Featuring the voices of: Johnny Depp, Isla Fisher, Abigail Breslin, Alfred Molina, Bill Nighy, Harry Dean Stanton, Ray Winstone, Ned Beatty, Stephen Root and Timothy Olyphant
Directed By: Gore Verbinski
Written By: John Logan
Story By: John Logan, Gore Verbinski and James Ward Byrkit
Produced By: Gore Verbinski, Graham King and John B. Carls
Distributor: Paramount Pictures/Nickelodeon Movies
Rating: PG, for rude humor, language, action and smoking.
Running Time: Approximately 107 minutes
Website: rangomovie.com
Budget: $135 million
Genre: Animation/Action/Adventure
Release Date: March 4, 2011
Even though it’s a co-production between Nickelodeon and Paramount Pictures, Rango, the new animated feature from Gore Verbinski (the visionary director responsible for the Pirates of the Caribbean trilogy, the Naomi Watts-thriller The Ring, and the underappreciated Nicolas Cage-led dark comedy The Weather Man), will likely be more appreciated by older teens and adults than by the younger viewers to whom it’s being sold. Though fun will be had by all.
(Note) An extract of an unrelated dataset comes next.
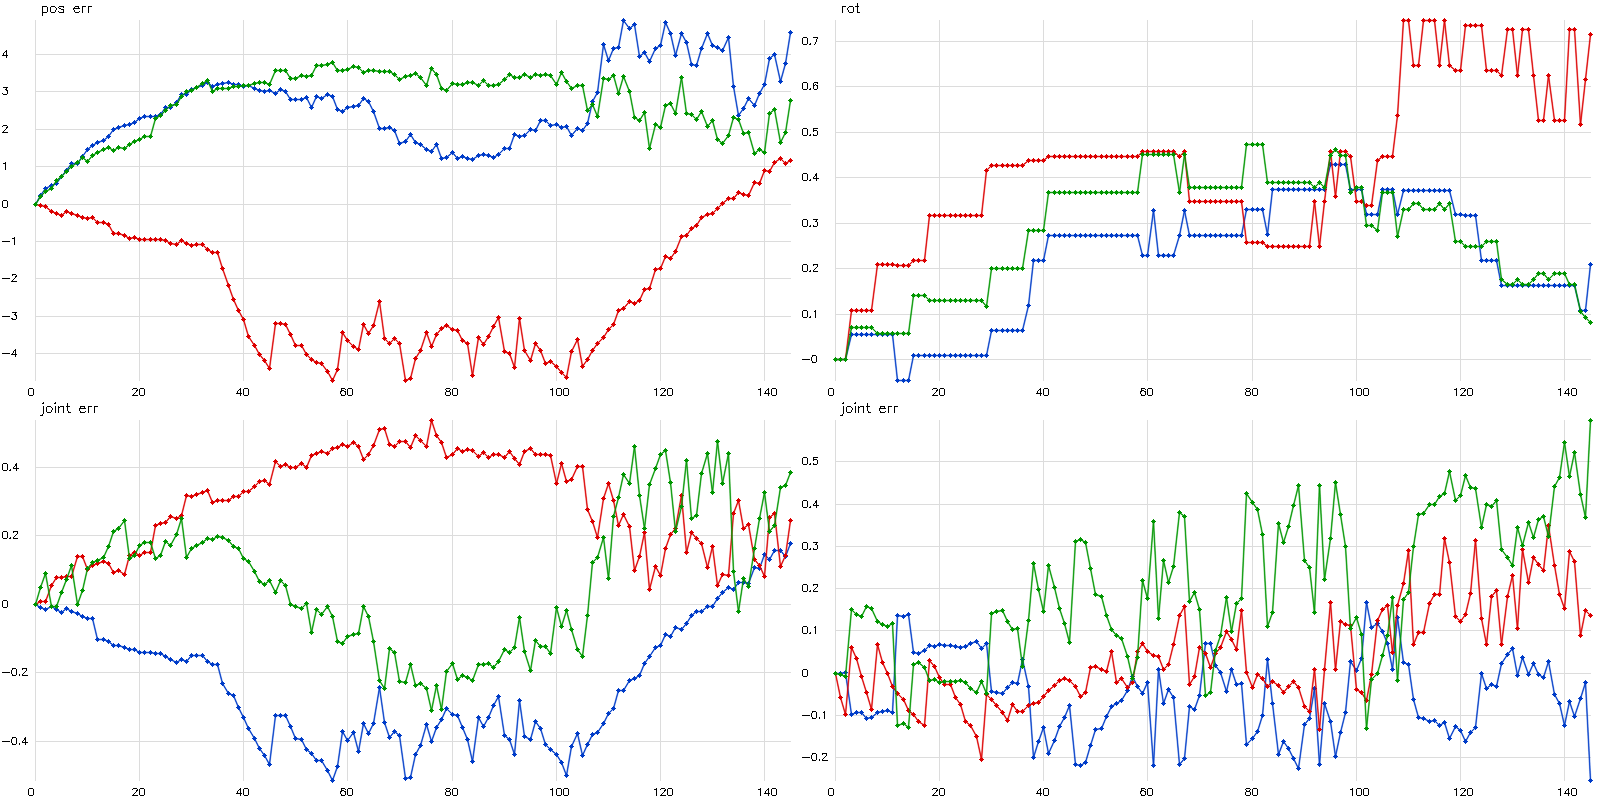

The first major studio animated film in quite some time that doesn’t employ 3-D technology, the 2-D Rango is a visual stunner, nonetheless (thanks in large part to nine-time Oscar-nominated cinematographer Roger Deakins, who served as the film‘s visual consultant, and the talented team at George Lucas’ special effects company, Industrial Light & Magic). Couple that with Johnny Depp’s tour-de-force performance as the title character and this is a case of false advertising that’s easy to forgive.
In this quirky, homage-filled CGI western, Depp, perhaps revisiting his inner Hunter S. Thompson from 1998’s Fear and Loathing in Las Vegas, gives voice to the title character, an initially nameless, pampered pet chameleon who is stranded in the Mojave Desert after being separated from his owner. He eventually winds up in the small western town of Dirt, which is in the throes of an ever-worsening drought and is in desperate need of a new sheriff. After concocting a wild tale of how he took out a posse of outlaw brothers with a single bullet, the nameless chameleon is appointed sheriff of Dirt and is christened Rango.
Rango’s new town boasts an eclectic population of critters, to say the least. There are reptiles, amphibians, and moles, as well as Dirt’s longstanding mayor (voiced by Ned Beatty, who’s no relation to Warren Beatty, nor Warren’s sister, Shirley MacLaine, in case you were wondering), an old wheelchair-bound turtle who may or may not be using the town’s water shortage as leverage in a sinister plot (shades of Roman Polanski’s masterpiece Chinatown instantly spring to mind).
Whether he’s facing down the town’s chief gunslinger, a badass rattlesnake (menacingly voiced by Bill Nighy), familiarizing himself with his new surroundings, or wooing the local hottie (voiced by Isla Fisher, who’s clearly channeling Dolly Parton), we never doubt that Rango will come out on top. Usually that sort of predictability is a liability to a film, not an asset. However, in this particular instance, the marked familiarity, the ever-present sense of déjà vu, actually works in the film’s favor. Plus, it helps that the voice cast, especially Depp, is damn-near perfect across the board, including Alfred Molina as a forward-thinking armadillo, and Timothy Olyphant channeling Clint Eastwood.
The film is comparable to last year’s How To Train Your Dragon in that its visual palette is rich and detailed (as is the filmmaking) and the performances so uniform in their excellence that they all help inch animation that much closer to finally being on par with live-action fare. Even if you have to begrudgingly bring along your make-believe kid(s) in order to blend in and not suffer the indignity of having sleep-deprived, child-wrangling parents throwing aspersions your way, Rango is worth checking out.